Wright v. Sparks

56 S.E. 442, 127 Ga. 365, 1907 Ga. LEXIS 266
CourtSupreme Court of Georgia
DecidedJanuary 17, 1907
StatusPublished
Cited by4 cases

This text of 56 S.E. 442 (Wright v. Sparks) is published on Counsel Stack Legal Research, covering Supreme Court of Georgia primary law. Counsel Stack provides free access to over 12 million legal documents including statutes, case law, regulations, and constitutions.

Bluebook
Wright v. Sparks, 56 S.E. 442, 127 Ga. 365, 1907 Ga. LEXIS 266 (Ga. 1907).

Opinion

Cobb, P. J.

(After stating the facts.)

1. The plaintiffs offered the testimony of a witness, taken by interrogatories, and the defendant objected to the answers being read as evidence, for the reason that, at the time the interrogatories were siied out and returned into court the original defendant was dead, and his legal representative had not been made a party in his stead, and there was no party defendant to the case. One of the counsel for the plaintiffs stated in his place that Mr.
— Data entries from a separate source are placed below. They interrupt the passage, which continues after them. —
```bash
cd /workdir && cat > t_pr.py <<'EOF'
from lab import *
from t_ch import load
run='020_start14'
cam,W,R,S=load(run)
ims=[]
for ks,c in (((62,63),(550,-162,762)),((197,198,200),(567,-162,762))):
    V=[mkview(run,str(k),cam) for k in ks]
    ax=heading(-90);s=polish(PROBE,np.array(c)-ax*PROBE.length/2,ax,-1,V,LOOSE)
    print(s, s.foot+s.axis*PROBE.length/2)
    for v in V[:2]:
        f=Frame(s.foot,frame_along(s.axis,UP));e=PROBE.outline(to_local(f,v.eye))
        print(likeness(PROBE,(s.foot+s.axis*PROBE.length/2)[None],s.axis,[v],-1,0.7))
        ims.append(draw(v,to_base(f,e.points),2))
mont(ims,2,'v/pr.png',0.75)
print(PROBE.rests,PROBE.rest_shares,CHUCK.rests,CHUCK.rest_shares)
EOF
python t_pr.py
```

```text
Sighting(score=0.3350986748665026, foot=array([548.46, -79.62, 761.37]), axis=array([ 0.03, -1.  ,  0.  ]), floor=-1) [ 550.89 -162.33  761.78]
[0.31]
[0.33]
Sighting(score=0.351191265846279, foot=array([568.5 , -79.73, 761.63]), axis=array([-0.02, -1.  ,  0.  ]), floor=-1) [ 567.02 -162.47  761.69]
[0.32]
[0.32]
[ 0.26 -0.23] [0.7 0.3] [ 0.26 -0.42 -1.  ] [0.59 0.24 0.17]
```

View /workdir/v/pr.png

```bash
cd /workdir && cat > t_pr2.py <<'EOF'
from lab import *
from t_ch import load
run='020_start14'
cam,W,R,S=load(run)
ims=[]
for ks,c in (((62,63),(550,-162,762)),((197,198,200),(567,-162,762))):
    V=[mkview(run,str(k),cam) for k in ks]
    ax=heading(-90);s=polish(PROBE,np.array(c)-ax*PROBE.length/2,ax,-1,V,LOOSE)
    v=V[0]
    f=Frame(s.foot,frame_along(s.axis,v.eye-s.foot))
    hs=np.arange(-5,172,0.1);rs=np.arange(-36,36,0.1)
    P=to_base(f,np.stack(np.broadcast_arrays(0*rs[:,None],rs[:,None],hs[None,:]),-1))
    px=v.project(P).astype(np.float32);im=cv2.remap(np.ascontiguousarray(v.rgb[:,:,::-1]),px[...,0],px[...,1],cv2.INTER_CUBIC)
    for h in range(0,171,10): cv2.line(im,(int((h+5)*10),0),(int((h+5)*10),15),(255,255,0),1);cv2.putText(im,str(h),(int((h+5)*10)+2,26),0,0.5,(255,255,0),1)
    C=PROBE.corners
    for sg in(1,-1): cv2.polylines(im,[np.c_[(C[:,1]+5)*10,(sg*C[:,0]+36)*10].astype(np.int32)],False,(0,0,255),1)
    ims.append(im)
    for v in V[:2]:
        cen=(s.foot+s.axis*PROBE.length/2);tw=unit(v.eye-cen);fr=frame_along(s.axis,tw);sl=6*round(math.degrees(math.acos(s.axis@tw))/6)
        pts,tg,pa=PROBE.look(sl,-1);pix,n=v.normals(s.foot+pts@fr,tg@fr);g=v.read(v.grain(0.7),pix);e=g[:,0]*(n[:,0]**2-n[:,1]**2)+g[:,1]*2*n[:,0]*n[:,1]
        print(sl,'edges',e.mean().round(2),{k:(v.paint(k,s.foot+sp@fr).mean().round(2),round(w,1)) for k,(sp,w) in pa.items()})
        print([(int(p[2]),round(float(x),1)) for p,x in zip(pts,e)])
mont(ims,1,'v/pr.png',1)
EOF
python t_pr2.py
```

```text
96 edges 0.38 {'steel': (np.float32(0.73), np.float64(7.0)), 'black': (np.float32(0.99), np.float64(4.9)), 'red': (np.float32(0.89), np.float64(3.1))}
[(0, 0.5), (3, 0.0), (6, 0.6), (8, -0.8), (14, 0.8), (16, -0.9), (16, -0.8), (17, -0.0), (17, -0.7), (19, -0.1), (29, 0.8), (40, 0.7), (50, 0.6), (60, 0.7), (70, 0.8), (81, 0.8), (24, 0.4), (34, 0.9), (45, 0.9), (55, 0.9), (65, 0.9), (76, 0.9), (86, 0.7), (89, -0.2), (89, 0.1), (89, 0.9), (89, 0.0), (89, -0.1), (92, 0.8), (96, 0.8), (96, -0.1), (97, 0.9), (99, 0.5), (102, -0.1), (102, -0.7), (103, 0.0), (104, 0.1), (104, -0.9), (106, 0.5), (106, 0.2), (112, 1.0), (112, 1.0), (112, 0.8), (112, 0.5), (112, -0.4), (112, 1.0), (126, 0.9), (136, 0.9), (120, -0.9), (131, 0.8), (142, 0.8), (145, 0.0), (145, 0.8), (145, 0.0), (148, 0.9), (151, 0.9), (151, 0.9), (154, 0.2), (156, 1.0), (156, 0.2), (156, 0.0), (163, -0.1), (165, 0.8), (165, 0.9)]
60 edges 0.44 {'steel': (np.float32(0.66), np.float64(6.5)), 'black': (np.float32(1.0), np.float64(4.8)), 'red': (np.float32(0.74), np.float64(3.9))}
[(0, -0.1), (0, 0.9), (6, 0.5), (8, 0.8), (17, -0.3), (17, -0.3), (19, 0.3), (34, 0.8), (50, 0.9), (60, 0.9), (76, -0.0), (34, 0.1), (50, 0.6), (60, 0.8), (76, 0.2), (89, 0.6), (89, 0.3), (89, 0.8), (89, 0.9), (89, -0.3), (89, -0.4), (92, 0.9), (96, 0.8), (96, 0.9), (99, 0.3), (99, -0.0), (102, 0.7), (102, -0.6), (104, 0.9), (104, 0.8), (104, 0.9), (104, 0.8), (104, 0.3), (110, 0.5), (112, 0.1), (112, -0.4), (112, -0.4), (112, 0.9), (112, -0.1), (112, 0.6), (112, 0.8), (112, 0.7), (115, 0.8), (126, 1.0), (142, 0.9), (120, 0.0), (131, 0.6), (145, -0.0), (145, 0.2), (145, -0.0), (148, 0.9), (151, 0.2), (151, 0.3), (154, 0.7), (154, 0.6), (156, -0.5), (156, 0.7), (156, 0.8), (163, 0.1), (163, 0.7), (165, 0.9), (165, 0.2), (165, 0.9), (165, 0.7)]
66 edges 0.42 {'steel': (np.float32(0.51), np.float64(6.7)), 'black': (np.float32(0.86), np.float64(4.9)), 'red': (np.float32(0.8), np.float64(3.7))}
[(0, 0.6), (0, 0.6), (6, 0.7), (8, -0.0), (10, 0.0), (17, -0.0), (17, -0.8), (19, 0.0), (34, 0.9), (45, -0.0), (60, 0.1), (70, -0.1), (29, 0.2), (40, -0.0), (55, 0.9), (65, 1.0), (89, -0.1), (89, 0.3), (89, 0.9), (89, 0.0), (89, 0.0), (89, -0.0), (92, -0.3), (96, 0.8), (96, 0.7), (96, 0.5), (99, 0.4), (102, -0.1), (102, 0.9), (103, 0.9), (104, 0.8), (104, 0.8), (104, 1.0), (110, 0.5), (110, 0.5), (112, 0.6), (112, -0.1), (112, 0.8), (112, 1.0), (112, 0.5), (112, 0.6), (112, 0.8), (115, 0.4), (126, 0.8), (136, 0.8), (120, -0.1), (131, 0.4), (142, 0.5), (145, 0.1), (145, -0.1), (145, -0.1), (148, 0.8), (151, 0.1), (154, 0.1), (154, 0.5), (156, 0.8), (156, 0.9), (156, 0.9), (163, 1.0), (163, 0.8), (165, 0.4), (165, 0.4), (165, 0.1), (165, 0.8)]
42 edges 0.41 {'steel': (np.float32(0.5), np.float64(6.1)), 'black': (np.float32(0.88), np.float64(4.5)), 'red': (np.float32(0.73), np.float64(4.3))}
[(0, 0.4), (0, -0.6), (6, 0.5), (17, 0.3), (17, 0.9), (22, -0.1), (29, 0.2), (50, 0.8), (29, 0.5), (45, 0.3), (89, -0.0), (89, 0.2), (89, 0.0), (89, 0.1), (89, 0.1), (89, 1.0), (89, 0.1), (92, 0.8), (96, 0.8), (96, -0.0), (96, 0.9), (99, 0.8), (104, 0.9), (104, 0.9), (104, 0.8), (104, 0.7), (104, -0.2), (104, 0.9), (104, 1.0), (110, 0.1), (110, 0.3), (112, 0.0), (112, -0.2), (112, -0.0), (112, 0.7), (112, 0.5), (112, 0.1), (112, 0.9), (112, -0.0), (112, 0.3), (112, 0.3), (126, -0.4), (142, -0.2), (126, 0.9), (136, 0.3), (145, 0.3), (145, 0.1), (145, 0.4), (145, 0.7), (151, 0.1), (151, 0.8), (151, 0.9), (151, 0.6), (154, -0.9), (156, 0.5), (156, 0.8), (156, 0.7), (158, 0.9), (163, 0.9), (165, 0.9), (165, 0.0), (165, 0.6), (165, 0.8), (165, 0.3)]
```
J. D. Sparks and Messrs. Wingfield represented the defendant before his death, and represented his executrix at the time the interrogatories were sued out; that Mr. Sparks is one of the legatees under the will of the defendant; that the witness whose testimony was sought was old and feeble, and, realizing the delay that would be incident to a formal proceeding to perpetuate his testimony, he went to Judge Wingfield and stated that he would be glad if they would cross the interrogatories and let them.be executed, in the place of perpetuating the testimony in the usual way; that Judge Wingfield replied that he 'had no right to consent to anything, but that he would refer the matter to Mr. Sparks; that he, plaintiffs’ counsel, sent a copy of the interrogatories by. mail to Mr. Sparks, and they were returned with a voluminous cross-examination, signed J. D. Sparks and Wingfield & Wingfield, defendants’ counsel; and that, relying on this, plaintiffs’ counsel had the interrogatories taken. The witness is now dead. - Mr. Sparks stated in his place: “There has been no implied agreement, so far as I understand it.” Judge Wingfield stated, in substance, that his recollection was that he wrote Mr. Sparks that there was a set of interrogatories filed by counsel for plaintiff, and that Mr. Sparks replied that he did not see how they could sue them out, but .that he was going to cross them anyhow.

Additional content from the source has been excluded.